Mussel Fishing
An unrigged fishing boat, with one man still aboard, lies in starboard-bow view on a mudflat. The leeboard of the boat is visible. Three other men are variously occupied close by. The man, on the far left, is stooping to gather mussels that he will place in his basket. In the central foreground a man wearing a red cap and gloves holds a shallow basket full of fish in his right hand and tows a plank behind him with his left. He is heading towards the boat. The third man, standing next to the boat, lifts a full basket of shell-fish while his spade stands in the mud next to him. In the shallow water in the foreground to the right, a man in a red hat sits in a shallop, rowing two other men towards the mudflat. In the background, on the far left of the painting, a sailing vessel and a larger ship can be seen. The stillness of the water emphasises the calm of the scene.
Jan Porcellis has long enjoyed the reputation established for him by the seventeenth century artist and author Samuel van Hoogstraten, who hailed him as ‘the great Raphael of sea painting’. The son of a Flemish Protestant captain, Porcellis was probably born around 1584 in the city of Ghent. Where – and with whom – he trained remains unknown. Although Houbraken asserted that he was apprenticed in Haarlem to Hendrick Cornelisz Vroom. A lack of documentary evidence surrounding Porcellis’ early work, coupled with a distinct incongruity between the works of the two artists, has made this statement difficult to substantiate. Porcellis is likely to have lived and worked in both London and Rotterdam during the early seventeenth century, before leaving to find greater professional success in Antwerp.
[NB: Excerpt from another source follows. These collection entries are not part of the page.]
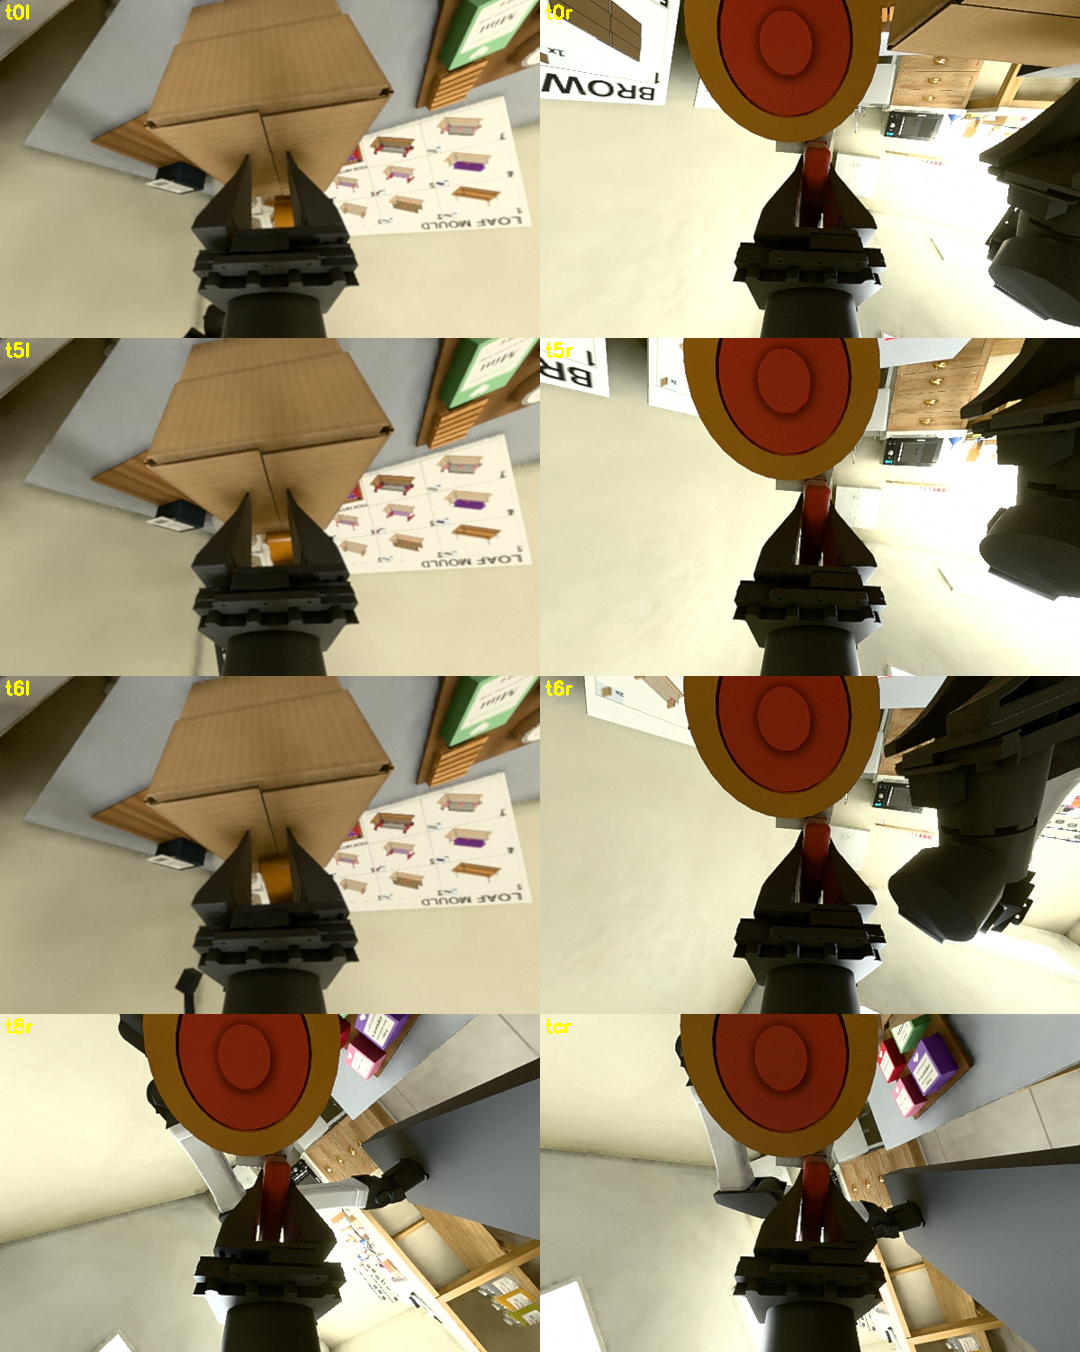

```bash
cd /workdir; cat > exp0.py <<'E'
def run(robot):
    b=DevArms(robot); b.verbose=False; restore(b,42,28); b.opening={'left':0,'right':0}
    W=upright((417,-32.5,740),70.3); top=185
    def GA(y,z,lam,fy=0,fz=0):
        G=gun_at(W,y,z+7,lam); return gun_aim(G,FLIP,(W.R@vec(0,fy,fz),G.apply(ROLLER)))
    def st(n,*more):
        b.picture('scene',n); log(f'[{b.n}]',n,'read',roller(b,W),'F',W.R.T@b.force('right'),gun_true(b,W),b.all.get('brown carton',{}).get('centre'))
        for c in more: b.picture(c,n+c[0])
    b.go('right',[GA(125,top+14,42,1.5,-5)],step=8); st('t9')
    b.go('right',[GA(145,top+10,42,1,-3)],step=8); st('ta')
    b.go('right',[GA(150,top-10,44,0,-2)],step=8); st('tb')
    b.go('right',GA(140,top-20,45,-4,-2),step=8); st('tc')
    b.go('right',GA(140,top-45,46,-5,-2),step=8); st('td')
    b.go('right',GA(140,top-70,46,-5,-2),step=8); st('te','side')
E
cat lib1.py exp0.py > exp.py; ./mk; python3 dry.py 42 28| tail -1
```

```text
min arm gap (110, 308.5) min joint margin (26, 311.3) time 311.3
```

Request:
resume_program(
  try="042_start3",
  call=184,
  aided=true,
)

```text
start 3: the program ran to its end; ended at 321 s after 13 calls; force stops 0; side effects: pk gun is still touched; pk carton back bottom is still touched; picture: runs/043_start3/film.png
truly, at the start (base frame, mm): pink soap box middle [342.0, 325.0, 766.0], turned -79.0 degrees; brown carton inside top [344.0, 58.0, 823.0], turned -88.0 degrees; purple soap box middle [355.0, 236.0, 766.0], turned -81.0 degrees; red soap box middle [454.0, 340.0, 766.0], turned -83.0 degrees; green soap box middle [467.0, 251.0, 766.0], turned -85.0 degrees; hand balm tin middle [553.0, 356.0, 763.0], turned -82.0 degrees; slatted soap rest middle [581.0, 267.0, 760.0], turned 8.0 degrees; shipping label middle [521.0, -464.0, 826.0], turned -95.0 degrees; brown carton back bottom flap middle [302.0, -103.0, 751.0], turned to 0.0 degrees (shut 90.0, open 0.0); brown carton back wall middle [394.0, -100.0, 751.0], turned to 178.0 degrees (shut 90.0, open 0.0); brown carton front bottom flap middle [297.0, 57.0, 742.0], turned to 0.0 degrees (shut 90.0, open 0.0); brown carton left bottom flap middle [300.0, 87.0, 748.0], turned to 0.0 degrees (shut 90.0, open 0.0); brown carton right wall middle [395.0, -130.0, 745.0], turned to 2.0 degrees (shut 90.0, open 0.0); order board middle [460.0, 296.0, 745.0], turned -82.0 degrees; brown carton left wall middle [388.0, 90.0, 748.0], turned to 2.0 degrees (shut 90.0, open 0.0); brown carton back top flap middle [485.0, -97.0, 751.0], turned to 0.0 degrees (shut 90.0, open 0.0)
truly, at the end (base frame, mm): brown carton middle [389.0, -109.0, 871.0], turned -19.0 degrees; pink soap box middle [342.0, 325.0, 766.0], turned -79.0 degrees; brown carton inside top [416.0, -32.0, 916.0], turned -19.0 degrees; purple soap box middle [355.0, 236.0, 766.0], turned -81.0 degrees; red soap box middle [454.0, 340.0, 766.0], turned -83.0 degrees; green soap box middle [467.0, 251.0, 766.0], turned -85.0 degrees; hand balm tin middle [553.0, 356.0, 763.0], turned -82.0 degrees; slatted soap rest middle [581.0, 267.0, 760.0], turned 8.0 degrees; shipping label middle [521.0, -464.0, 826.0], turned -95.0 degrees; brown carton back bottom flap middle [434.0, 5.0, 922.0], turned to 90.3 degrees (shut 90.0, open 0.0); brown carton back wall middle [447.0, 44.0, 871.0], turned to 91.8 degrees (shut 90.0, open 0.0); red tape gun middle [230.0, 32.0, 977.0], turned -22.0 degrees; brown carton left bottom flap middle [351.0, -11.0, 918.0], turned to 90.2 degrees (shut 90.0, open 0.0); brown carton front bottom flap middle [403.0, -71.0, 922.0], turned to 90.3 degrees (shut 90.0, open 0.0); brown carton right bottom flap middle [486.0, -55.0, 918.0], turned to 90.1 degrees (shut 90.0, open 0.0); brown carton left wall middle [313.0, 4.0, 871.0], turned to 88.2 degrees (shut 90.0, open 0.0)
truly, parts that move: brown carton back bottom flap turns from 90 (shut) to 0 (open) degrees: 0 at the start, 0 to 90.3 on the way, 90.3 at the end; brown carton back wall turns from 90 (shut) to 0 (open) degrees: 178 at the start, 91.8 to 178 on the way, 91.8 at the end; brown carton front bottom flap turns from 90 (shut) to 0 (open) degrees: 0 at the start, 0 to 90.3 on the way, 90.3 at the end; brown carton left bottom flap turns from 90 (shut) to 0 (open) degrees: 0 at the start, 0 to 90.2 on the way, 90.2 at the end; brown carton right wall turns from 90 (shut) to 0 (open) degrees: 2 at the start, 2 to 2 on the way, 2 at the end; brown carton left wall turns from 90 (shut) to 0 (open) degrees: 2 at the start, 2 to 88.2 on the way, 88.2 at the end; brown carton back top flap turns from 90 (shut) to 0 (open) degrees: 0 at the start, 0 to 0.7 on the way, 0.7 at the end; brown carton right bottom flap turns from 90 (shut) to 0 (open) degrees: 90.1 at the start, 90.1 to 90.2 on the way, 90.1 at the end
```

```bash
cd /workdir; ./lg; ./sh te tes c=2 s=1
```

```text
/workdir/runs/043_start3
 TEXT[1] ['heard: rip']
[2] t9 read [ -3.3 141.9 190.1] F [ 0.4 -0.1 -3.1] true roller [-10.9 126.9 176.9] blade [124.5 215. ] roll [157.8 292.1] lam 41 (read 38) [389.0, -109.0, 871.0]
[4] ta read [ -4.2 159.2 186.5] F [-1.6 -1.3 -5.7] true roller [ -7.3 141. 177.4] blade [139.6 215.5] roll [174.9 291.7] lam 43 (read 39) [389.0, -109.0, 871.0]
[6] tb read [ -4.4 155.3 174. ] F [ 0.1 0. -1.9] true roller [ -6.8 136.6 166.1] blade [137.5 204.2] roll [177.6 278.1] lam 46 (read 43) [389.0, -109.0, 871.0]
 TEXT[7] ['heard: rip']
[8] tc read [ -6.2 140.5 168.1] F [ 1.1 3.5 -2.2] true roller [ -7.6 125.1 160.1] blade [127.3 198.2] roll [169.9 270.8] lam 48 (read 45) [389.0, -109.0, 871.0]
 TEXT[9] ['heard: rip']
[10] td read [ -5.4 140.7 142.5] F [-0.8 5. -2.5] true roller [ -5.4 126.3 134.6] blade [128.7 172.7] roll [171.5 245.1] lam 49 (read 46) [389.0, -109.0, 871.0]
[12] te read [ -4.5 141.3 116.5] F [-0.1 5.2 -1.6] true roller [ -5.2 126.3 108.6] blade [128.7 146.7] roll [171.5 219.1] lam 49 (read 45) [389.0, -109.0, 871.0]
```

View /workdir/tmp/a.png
He entered the Antwerp Guild of St Luke in 1617. In 1622, the widowed Porcellis and his three children moved to Haarlem, where the artist swiftly remarried, this time to Janneke Flessiers, the daughter of a prominent publisher. For Porcellis, moving to Haarlem provided the opportunity to work in the same artistic milieu as Vroom, van Wieringen and Verbeeck. These artists, and others, had been responsible for a new visual vocabulary which had evolved in the city and permeated landscape painting from around 1612. Paintings were increasingly pared-down, depicting humble subjects, with views of the shore particularly widespread. One such work is this image of 'Mussel Fishing', produced during Porcellis’ first year in Haarlem. His depiction of relatively large-scale figures, reinforced by the low viewpoint, results in a painting in which these industrious mussel pickers – the most proletarian of all coastal labourers – are endowed with considerable humanity.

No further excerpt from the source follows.